Lithium-sulfur (Li-S) batteries are one of promising next-generation energy storage systems. Tremendous efforts have been devoted to developing conductive nanoarchitectures for improving sulfur utilization and cycling stability. MXenes, one family of 2D transition metal carbides, nitrides and carbonitrides, have recently captured considerable attentions in energy storage and conversion. Herein, we have summarized recent advances of MXene-based materials in the cathodes, anodes and separators of Li-S batteries, and highlighted the theoretical and experimental importance of high polarity and rich surface chemistry in polysulfides trapping.
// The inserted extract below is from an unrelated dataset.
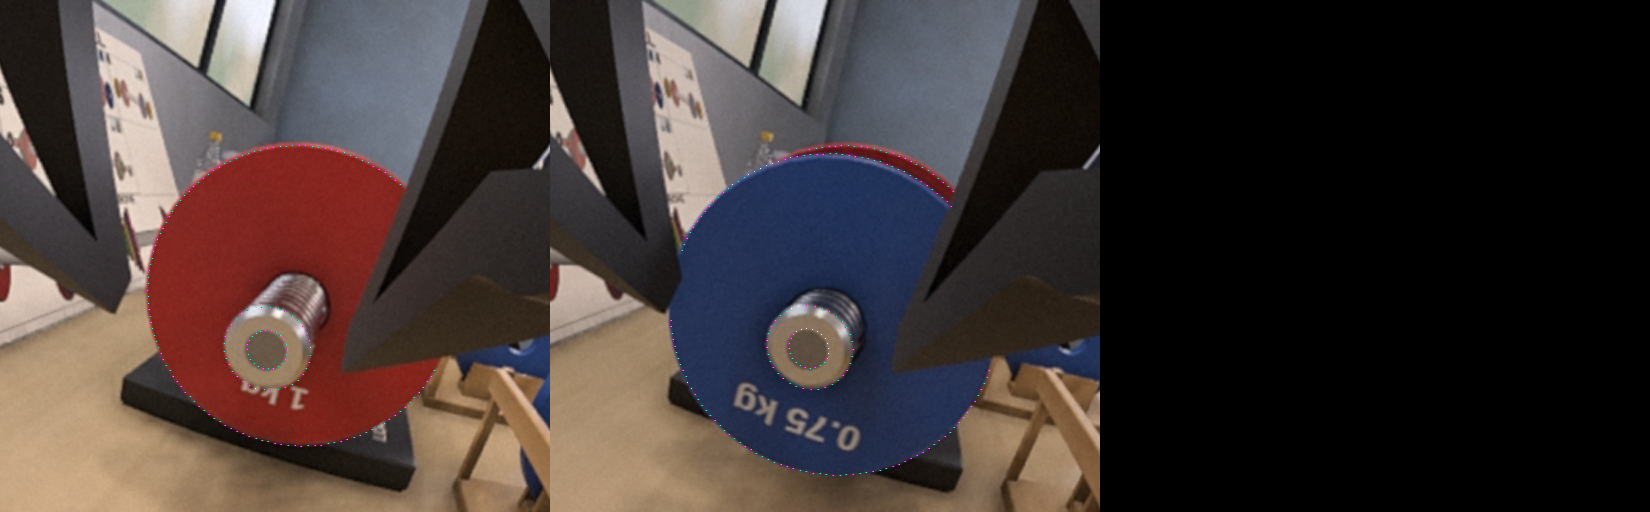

Their superiorities for suppressing polysulfides shuttling and improving sulfur utilization have been demonstrated. We have also concluded the perspectives and challenges that need to be addressed for MXene-based Li-S batteries, some new strategies have been proposed to improve electrochemical performance, which sheds light on future development of MXene-based materials in high-energy-density Li-S batteries.